At Davis Publications, we have several resources to help you find great, thought-provoking artworks to use as springboards for discussion. At our Art History blog, Curator’s Corner, you can read about:

Each post not only provides examples of compelling artworks, but also provides background on the artists or cultures and the contexts that informed the art.

If you have a subscription to Davis Art Images (and you definitely should!), you and your students can search for images by time period or culture. Each image, like the example shown here of Jacob Lawrence, includes a wealth of metadata and information that can support your lessons. You can also search for 21st century art, which many students may find more relevant and timelier. Each subscription includes student access, so your students can conduct their own research, searching through our database of more than 20,000 images.

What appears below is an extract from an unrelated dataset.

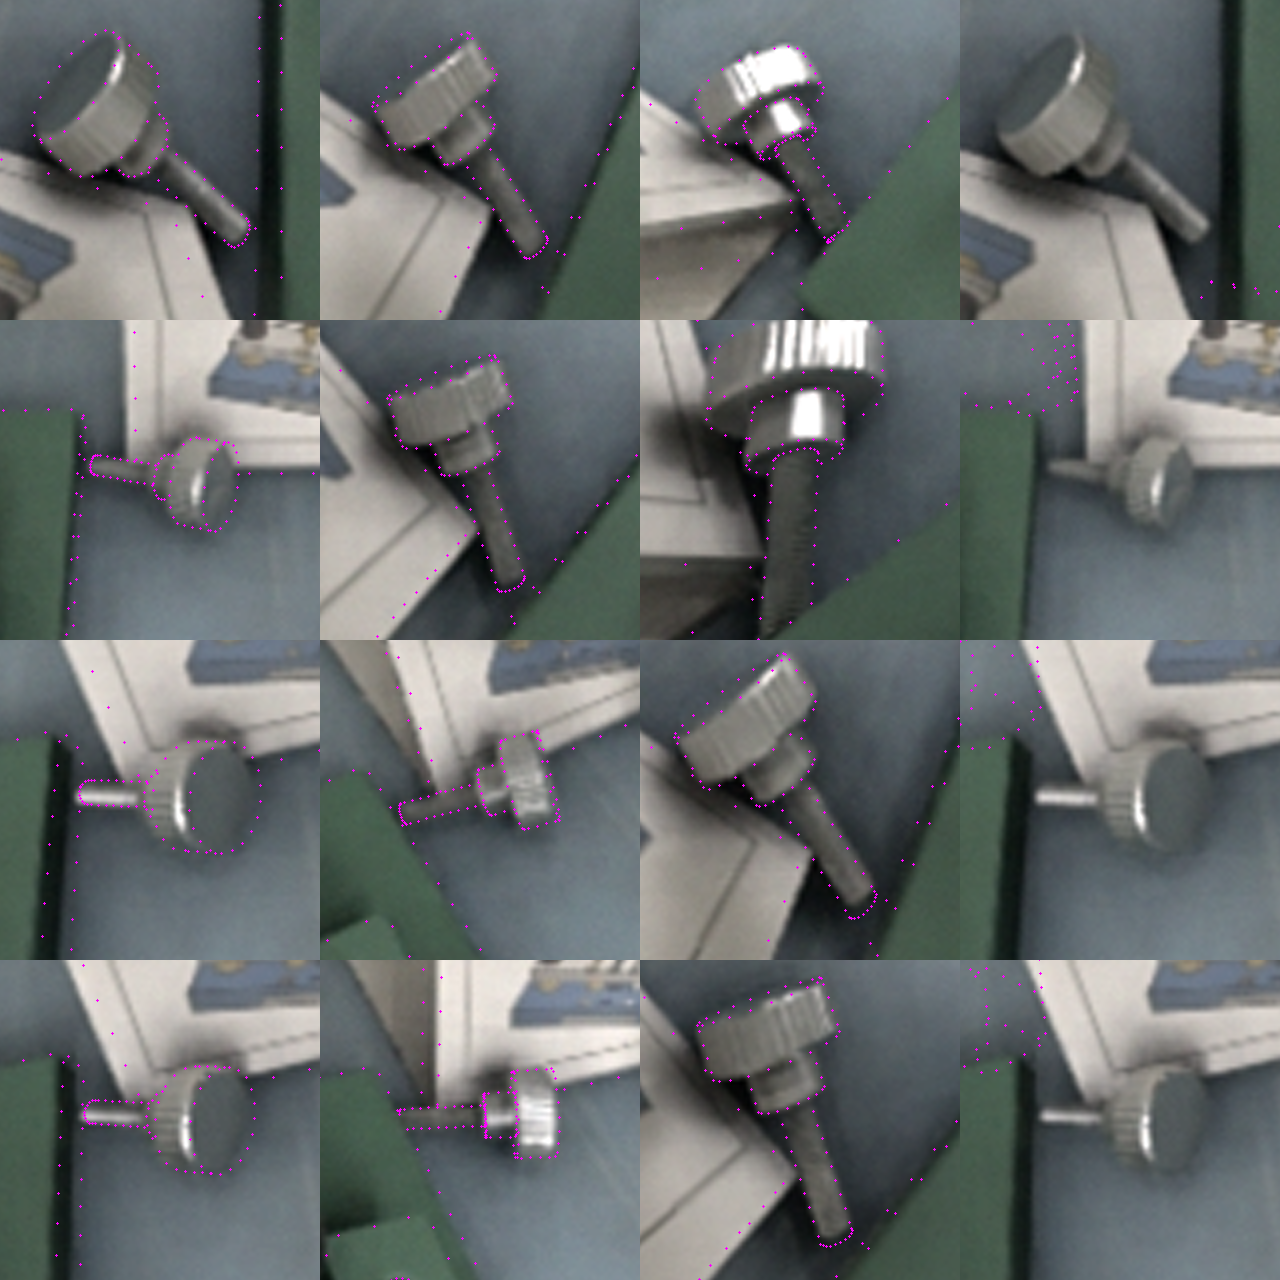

Whether you’re teaching texture, three-point perspective, or movement, you can complement each lesson with artworks that not only represent these art elements and principles, but that help students learn about others experiences and help all students share their own related experiences.

If you’re using a Davis textbook, you can be assured that each book has been carefully curated to represent a diverse range of artists.

Whatever art you’re using, begin by asking students to comment on what they see in the artwork that might connect to their own lives, or what they might learn from the artist that is not part of their daily experience. Extended, academically productive discussions can be significant, deep opportunities to truly explore racial justice with your students, to help students of color see themselves and their experiences validated, and to help all students learn about the perspectives of others.